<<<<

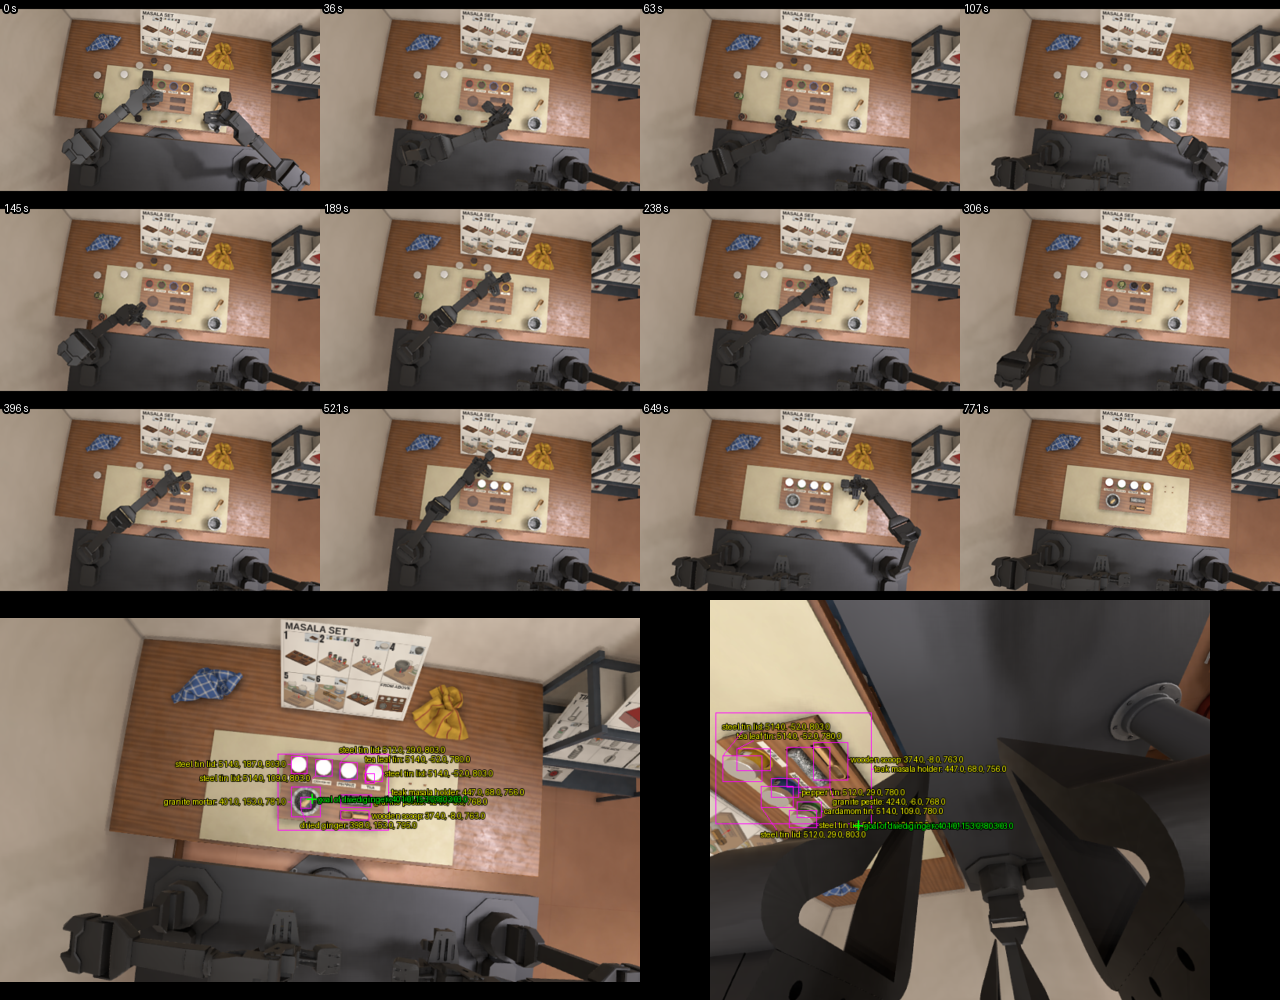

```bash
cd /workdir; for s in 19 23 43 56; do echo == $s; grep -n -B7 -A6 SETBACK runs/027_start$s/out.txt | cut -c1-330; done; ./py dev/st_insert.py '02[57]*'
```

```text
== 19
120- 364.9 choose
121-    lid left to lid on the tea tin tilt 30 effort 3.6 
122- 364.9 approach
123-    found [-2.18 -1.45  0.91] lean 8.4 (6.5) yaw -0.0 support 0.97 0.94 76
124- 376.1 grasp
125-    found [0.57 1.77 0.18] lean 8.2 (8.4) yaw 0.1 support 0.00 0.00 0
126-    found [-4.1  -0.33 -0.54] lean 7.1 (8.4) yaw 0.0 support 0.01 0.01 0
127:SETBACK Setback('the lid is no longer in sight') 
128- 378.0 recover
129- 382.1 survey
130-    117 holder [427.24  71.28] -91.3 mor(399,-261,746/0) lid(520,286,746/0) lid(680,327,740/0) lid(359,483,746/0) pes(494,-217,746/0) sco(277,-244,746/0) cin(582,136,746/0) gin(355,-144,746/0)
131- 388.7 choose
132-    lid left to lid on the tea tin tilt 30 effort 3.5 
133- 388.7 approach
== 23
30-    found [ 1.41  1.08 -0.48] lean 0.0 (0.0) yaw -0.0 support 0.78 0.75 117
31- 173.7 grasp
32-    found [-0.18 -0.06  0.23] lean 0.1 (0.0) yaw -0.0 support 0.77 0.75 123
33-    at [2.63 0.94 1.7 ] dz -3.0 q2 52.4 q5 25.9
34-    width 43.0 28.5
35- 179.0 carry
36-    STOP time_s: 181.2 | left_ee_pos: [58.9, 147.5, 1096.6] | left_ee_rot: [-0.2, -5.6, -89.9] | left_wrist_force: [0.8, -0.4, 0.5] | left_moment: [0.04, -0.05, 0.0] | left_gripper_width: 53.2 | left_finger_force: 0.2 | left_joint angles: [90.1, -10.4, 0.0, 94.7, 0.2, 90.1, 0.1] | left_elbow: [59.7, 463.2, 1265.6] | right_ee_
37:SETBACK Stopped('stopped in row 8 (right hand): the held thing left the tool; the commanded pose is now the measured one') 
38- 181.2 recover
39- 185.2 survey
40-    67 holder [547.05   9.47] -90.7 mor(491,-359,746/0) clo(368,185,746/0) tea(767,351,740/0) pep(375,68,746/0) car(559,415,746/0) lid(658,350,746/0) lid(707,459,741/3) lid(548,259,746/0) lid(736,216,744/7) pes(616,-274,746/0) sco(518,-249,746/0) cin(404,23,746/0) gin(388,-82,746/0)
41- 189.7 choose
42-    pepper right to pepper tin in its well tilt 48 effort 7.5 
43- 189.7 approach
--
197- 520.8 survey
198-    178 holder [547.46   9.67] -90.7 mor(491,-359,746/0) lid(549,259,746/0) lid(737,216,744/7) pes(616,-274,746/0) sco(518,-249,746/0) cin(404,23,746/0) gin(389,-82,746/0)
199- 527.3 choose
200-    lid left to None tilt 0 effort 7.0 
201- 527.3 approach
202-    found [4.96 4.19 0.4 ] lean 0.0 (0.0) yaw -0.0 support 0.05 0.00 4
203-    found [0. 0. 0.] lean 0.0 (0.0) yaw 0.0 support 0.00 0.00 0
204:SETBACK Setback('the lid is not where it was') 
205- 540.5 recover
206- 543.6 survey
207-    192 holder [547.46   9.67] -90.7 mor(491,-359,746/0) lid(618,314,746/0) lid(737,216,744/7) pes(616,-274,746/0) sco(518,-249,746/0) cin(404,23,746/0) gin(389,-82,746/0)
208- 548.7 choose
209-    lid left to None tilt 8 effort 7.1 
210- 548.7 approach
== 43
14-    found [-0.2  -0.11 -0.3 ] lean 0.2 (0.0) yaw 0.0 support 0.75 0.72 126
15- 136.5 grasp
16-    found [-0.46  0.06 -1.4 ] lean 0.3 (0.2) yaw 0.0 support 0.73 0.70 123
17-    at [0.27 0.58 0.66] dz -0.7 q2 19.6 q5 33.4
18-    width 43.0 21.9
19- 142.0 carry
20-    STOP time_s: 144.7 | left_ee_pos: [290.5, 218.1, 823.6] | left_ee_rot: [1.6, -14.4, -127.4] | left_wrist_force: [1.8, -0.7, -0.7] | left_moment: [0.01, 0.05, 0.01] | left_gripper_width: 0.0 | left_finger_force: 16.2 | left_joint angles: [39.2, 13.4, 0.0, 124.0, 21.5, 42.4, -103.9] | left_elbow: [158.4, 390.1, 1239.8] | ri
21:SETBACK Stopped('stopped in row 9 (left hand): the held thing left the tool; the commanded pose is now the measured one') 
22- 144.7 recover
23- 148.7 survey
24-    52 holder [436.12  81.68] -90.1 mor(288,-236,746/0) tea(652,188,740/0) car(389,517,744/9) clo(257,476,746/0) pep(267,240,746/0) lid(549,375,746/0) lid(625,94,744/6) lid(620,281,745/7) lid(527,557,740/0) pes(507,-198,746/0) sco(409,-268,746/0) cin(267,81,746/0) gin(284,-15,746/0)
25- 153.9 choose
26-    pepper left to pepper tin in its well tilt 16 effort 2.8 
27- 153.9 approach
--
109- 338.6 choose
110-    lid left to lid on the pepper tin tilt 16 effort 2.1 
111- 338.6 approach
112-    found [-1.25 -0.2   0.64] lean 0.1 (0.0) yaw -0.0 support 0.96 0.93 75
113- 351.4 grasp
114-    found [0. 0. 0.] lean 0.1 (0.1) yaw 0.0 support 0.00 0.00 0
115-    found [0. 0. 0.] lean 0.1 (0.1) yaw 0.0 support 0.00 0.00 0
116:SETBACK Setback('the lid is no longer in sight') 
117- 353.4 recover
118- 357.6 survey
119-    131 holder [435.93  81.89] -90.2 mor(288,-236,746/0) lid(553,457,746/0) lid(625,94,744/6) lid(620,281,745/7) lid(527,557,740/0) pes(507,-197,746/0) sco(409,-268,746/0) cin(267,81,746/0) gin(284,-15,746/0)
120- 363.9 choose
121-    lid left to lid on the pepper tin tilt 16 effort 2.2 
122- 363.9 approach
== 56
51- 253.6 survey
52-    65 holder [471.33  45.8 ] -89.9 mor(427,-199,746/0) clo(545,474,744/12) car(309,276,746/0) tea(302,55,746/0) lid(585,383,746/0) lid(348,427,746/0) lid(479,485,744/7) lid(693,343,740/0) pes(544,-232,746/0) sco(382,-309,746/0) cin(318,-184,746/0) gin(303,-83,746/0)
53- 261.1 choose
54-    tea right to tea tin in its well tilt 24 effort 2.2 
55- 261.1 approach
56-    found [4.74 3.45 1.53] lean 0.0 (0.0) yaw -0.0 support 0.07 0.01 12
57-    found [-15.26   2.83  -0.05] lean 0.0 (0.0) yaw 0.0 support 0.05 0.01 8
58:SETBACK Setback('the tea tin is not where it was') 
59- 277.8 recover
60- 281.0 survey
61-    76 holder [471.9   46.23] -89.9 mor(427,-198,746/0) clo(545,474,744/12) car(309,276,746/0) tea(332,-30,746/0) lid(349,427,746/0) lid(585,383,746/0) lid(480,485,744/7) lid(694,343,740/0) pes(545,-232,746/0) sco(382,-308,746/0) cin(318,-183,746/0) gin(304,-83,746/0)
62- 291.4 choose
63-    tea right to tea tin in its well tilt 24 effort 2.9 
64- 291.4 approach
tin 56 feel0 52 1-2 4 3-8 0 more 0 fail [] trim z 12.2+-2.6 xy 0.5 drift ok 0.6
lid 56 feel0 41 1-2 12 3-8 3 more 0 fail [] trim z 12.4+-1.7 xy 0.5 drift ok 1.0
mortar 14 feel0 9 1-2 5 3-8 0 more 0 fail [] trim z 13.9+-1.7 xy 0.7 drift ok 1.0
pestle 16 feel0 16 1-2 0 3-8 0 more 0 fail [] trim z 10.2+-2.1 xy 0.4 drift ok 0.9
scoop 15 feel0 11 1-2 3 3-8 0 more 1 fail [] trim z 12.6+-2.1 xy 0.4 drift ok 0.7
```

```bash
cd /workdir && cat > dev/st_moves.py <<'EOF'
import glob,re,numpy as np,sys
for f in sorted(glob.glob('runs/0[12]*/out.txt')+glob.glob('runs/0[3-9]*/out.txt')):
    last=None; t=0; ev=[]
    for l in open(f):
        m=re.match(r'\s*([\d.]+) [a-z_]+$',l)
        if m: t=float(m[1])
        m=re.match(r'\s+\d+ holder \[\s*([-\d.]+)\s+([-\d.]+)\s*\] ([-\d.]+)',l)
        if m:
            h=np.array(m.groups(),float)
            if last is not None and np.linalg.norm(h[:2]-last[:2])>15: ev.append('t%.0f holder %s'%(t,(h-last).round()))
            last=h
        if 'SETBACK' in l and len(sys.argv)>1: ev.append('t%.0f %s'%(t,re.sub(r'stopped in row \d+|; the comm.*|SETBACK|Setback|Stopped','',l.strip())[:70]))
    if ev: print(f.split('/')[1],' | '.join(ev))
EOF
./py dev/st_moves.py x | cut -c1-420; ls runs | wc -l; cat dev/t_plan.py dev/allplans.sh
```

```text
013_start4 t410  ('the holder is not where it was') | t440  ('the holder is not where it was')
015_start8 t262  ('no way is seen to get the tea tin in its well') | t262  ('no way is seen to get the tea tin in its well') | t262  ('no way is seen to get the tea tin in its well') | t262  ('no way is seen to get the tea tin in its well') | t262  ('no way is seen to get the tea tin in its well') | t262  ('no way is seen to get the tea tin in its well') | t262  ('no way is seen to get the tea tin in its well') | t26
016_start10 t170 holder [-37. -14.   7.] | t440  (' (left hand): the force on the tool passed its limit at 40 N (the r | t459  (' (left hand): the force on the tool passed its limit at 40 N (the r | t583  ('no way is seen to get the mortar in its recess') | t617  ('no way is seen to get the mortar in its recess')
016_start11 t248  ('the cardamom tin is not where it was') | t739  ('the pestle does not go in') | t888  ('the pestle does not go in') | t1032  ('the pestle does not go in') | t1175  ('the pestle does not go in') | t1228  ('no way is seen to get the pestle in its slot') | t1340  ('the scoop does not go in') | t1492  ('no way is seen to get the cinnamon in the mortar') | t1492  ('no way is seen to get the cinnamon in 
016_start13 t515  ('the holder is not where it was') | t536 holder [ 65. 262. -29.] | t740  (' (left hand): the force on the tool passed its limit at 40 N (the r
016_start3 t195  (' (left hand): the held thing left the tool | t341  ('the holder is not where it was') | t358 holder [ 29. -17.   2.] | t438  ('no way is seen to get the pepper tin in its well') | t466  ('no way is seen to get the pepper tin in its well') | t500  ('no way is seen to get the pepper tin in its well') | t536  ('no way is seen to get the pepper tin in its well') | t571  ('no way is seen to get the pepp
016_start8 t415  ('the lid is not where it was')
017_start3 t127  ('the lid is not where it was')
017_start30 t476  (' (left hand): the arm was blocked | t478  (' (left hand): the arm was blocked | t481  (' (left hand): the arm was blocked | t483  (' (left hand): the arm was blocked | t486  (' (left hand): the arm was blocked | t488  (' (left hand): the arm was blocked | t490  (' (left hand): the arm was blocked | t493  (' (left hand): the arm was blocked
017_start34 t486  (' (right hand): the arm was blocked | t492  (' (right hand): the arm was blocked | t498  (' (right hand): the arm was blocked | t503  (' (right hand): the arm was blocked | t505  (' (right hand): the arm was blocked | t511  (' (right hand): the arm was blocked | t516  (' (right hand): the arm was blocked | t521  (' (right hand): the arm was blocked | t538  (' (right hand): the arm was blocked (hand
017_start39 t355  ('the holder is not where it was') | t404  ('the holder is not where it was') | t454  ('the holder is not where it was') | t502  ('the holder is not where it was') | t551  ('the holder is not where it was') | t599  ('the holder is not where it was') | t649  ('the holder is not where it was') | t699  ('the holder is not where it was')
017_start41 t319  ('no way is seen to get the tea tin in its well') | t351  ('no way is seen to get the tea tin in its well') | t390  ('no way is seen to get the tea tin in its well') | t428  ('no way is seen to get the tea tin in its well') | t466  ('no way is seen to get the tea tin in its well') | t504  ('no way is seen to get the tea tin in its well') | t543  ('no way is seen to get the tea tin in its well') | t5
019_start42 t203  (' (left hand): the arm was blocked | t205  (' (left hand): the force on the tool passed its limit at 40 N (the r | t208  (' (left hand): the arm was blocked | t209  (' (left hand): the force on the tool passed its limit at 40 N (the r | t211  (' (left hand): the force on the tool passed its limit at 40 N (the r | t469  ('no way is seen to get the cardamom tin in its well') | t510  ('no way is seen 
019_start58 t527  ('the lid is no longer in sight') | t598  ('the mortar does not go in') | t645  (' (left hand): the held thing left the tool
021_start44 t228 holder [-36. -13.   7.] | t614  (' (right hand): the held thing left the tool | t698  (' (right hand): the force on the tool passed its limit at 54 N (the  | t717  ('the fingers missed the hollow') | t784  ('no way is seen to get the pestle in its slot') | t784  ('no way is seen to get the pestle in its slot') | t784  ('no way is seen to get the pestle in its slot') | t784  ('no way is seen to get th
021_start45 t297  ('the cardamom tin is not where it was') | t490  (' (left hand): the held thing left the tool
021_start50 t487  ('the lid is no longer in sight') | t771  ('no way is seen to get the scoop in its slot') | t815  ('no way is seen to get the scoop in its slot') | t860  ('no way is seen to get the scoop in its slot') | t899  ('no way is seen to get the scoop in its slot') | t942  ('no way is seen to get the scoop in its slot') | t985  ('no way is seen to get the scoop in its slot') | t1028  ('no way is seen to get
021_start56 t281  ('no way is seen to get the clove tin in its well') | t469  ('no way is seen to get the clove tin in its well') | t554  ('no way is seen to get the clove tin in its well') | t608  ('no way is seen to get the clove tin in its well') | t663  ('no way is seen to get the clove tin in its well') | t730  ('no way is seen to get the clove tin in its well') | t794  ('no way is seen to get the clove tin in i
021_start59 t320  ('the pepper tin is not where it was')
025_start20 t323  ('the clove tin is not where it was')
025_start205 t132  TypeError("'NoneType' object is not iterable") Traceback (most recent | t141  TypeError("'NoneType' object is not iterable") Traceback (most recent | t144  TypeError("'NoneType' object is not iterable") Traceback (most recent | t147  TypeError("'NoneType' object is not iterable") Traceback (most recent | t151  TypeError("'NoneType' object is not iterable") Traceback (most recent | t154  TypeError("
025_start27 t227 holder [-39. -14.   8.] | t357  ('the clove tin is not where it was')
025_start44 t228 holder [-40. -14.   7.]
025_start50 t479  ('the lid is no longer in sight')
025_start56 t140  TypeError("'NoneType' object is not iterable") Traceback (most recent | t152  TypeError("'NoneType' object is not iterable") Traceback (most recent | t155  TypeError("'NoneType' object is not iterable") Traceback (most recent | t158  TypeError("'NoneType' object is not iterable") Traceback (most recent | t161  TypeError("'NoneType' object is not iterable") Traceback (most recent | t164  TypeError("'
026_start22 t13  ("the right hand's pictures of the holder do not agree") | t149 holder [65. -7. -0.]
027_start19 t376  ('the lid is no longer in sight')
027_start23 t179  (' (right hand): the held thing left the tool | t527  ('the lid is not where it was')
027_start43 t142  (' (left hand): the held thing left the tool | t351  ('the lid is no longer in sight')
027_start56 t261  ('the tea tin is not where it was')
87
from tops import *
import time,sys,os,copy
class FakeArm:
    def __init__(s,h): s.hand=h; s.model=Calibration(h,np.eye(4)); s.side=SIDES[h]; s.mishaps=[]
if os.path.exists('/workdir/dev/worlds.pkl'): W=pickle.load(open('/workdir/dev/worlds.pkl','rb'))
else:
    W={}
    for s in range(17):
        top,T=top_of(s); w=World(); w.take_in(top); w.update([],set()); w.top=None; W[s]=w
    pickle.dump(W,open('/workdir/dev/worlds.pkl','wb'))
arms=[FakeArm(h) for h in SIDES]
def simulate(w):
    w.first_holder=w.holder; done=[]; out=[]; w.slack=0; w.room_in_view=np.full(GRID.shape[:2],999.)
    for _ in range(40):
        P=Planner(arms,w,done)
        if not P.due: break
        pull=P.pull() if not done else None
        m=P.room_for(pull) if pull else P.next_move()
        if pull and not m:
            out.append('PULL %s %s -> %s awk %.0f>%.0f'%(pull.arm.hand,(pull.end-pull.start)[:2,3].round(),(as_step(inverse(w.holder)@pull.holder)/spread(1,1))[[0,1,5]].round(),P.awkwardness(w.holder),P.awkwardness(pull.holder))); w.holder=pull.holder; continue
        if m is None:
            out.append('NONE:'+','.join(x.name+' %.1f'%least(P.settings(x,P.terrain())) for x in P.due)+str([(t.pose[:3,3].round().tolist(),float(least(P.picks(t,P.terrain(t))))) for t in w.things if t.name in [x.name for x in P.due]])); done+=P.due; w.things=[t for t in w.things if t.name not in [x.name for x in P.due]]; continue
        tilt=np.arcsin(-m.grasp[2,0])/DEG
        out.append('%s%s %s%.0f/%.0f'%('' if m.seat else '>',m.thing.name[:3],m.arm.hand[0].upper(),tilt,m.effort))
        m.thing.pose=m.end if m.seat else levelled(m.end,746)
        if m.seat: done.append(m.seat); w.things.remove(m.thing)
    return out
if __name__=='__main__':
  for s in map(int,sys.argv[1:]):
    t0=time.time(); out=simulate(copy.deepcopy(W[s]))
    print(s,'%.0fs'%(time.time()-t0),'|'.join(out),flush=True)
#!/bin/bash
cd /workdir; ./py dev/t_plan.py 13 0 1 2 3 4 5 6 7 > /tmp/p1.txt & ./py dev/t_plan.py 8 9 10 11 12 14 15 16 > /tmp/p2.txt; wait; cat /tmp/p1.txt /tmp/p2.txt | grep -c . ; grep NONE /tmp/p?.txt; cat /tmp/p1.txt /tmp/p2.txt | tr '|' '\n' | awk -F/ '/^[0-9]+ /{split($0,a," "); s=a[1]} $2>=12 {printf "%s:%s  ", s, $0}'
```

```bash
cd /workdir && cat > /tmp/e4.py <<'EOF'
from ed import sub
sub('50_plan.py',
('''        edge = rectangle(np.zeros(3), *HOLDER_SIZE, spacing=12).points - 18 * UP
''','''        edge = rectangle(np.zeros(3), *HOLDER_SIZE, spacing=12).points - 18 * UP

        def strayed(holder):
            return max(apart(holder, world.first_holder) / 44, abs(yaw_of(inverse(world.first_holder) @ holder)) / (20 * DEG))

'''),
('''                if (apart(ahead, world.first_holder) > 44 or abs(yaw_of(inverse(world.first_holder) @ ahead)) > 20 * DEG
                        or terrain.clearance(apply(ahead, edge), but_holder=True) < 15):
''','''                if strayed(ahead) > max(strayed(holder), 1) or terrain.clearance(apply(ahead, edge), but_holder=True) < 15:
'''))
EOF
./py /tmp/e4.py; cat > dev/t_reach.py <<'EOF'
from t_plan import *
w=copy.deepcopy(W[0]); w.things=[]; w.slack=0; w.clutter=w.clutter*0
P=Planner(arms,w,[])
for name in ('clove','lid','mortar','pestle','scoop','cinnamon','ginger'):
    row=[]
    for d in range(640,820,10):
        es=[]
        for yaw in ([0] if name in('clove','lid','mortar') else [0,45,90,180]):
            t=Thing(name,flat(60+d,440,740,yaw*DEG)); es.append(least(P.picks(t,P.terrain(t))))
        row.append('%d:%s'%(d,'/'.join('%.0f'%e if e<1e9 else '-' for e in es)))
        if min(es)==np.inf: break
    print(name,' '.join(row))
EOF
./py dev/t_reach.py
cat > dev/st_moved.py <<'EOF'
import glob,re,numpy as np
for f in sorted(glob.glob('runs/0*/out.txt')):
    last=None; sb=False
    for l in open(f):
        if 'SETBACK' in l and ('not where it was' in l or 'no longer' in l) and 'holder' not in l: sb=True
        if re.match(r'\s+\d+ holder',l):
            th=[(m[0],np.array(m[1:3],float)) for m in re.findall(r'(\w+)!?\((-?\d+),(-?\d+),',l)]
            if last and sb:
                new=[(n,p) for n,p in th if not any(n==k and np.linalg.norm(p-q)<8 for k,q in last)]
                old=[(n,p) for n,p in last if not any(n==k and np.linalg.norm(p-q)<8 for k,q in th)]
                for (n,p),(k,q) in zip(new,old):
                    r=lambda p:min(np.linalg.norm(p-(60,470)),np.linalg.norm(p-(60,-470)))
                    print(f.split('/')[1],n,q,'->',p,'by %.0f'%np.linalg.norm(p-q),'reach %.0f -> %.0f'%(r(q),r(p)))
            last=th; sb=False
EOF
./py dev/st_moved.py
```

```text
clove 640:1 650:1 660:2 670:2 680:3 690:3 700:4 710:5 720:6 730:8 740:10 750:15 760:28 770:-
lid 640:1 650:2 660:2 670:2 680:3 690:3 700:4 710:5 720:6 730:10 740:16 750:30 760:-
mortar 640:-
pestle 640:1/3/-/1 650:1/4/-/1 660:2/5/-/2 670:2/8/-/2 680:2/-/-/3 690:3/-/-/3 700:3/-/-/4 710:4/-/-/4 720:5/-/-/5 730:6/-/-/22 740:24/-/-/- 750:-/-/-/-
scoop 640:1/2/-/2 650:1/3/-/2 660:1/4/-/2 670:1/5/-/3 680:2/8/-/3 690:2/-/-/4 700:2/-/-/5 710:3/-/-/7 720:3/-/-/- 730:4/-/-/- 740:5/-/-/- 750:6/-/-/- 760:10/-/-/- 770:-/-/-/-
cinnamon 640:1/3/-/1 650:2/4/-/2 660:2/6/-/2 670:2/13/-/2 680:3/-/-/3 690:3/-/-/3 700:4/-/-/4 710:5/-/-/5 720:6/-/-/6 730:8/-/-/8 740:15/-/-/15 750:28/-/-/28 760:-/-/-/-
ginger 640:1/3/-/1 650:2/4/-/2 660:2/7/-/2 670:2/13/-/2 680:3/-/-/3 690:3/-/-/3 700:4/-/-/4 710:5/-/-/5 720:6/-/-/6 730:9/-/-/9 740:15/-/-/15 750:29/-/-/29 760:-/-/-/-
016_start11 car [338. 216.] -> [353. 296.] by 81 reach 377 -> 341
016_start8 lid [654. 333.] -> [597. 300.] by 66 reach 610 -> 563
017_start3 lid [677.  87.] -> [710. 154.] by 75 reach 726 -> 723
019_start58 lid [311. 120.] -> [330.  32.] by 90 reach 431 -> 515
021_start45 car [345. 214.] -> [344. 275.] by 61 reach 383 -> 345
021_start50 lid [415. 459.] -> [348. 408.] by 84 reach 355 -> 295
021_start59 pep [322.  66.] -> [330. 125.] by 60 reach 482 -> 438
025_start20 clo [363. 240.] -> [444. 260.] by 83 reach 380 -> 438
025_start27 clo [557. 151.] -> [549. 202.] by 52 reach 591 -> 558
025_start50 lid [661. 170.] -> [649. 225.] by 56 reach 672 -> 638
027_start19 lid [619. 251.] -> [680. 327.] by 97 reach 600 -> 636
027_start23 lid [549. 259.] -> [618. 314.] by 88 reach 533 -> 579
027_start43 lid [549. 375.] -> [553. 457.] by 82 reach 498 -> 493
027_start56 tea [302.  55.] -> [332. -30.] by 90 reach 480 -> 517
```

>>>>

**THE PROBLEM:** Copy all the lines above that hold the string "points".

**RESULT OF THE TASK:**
('''        edge = rectangle(np.zeros(3), *HOLDER_SIZE, spacing=12).points - 18 * UP
''','''        edge = rectangle(np.zeros(3), *HOLDER_SIZE, spacing=12).points - 18 * UP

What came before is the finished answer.